Préchauffez le four à 180°, beurrez un moule à charnière et saupoudrez-le de farine et réservez;
Dans un bol, mélangez la farine et la levure;
Dans un grand bol, à l’aide d’un batteur électrique, mélangez le sucre, l’huile, les œufs, la crème sure, le zeste de citron et la vanille;
Ajoutez-y les ingrédients secs, le sel et mélangez;
Versez la pâte à gâteau dans le moule réservé;
Étendez les bleuets en prenant soin de laisser un peu d espace près des bords du moule
Préparez la couverture “streusel” en mélangeant tous les ingrédients avec vos doigts;
Parsemez uniformément la garniture streusel sur le dessus du gâteau et pressez délicatement pour la faire adhérer à la pâte;
Laissez cuire au centre du four pendant 45 minutes ou jusqu’à ce qu’un cure-dents inséré au centre du gâteau en ressorte sec;
Laissez refroidir complètement avant de démouler le gâteau;
Servez-le tout seul ou avec une boule de crème glacée.

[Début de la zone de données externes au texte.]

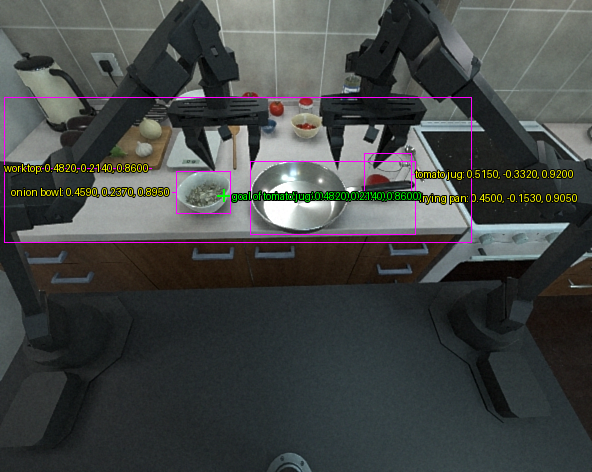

Torta “streusel” ai mirtilli

streusel cake with blueberries

Per la base
110 gr. di burro a temperatura ambiente + per lo stampo
170 gr. di zucchero
2 uova
200 gr. panna acida (o yogurt greco)
2 uova
260 gr. di farina 00
1 cucchiaino di lievito
¼ cucchiaino di bicarbonato
¼ cucchiaino di essenza di vaniglia
La buccia di mezzo limone
Un pizzico di sale
Circa 300 gr. di mirtilli

Per la copertura “streusel”:
130 gr. di farina
90 gr. di zucchero
La buccia dell’altra metà di limone
110 gr. di burro a temperatura ambiente


Preriscaldare il forno a 180 °, imburrate uno stampo e cospargetelo con un po’ di farina, tenete da parte;
In una ciotola setacciate farina e lievito;
In una ciotola a parte (o quella del mixer) mescolate bene lo zucchero, il burro, le uova, la panna acida, la scorza di limone e la vaniglia;
Aggiungete gli ingredienti secchi, il sale e mescolate;
Versare l’impasto nella stampo messo da parte;
Coprite uniformemente la superficie dell’impasto con i mirtilli lasciando un po’ spazio libero ai bordi dello stampo;
Preparare la copertura “streusel” mescolando tutti gli ingredienti con le dita;
Guarnite uniformemente i mirtilli con l’impasto streusel, fare un po’ di pressione per far aderire la copertura al resto del dolce crudo;
Cuocete al centro del forno per 45 minuti o fino a quando uno stuzzicadenti inserito al centro della torta non uscirà asciutto;
Lasciate raffreddare completamente prima di sformare la torta;
Servire la torta “streusel” ai mirtilli da sola o con una pallina di gelato alla vaniglia.